According to the latest report from the blockbuster analysis company Chainalysis, Russia has surpassed its competitors to become Europe's largest cryptocurrency market by trading volume.
From July 2024 to June 2025, the value of cryptocurrency transactions in Russia will reach 376 billion USD, a sharp increase compared to 256.5 billion USD last year. This figure surpasses the UK with 273 billion USD, while Germany reached 219 billion USD, Ukraine 206.3 billion USD and France 180.1 billion USD.
Chainalysis said the growth was driven by the wave of transactions by large financial institutions and the rapid growth of the DeFi sector.
Transactions worth over $10 million in Russia rose 86% year-on-year, nearly double the average growth rate across Europe. DeFi activities in Russia, including transactions, lending and profitable investments in blockchain applications, have tripled since 2023.
Another important factor helping Russia rise is the appearance of the stablecoin A7A5 identified as the ruble. Launched in February, the currency became the first digital financial asset in Russia to be licensed for international payments, paving the way for import-export businesses to legalize cross-border transactions in cryptocurrency.
Russia is currently maintaining a cautious but somewhat open approach to cryptocurrencies. Although digital assets have not been recognized as a legal means of payment in the country, they are still allowed to be used for international transactions.

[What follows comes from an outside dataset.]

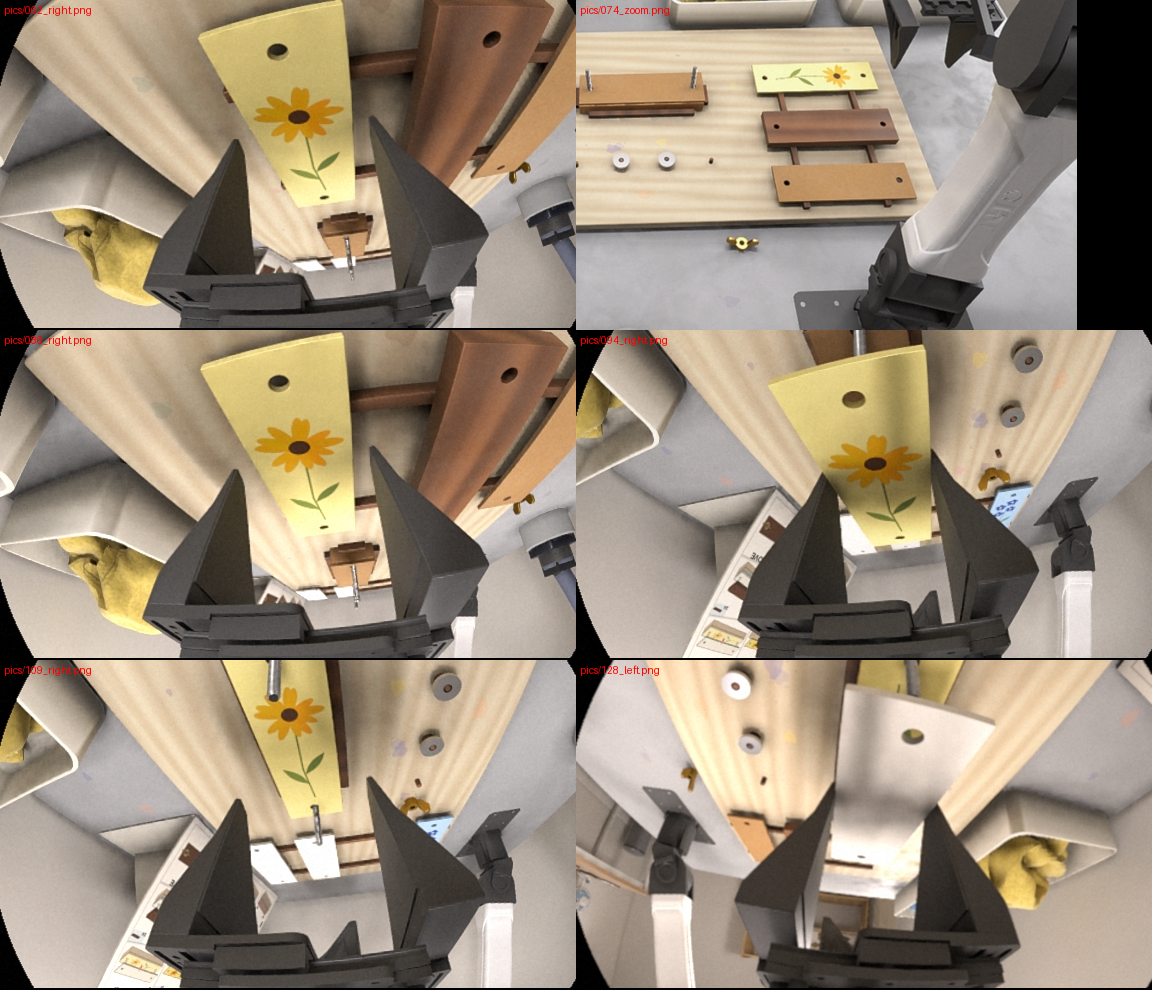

The Russian central bank also implemented a pilot mechanism for investors eligible to trade digital assets, while legalizing cryptocurrency mining, except in areas with power shortages, until 2031.
President Vladimir Putin called the completion of the legal framework for cryptocurrencies a "promising direction", and called for building a solid technological and legal foundation for both domestic and cross-border operations. However, the Russian Central Bank remains cautious.
At the Finopolis Forum, First Deputy Governor Vladimir Chistyukhin said that the new draft law on cryptocurrency investment is expected to be issued in 2026, which stipulates administrative and criminal sanctions for illegal circulation, while limiting investment to only qualified investors.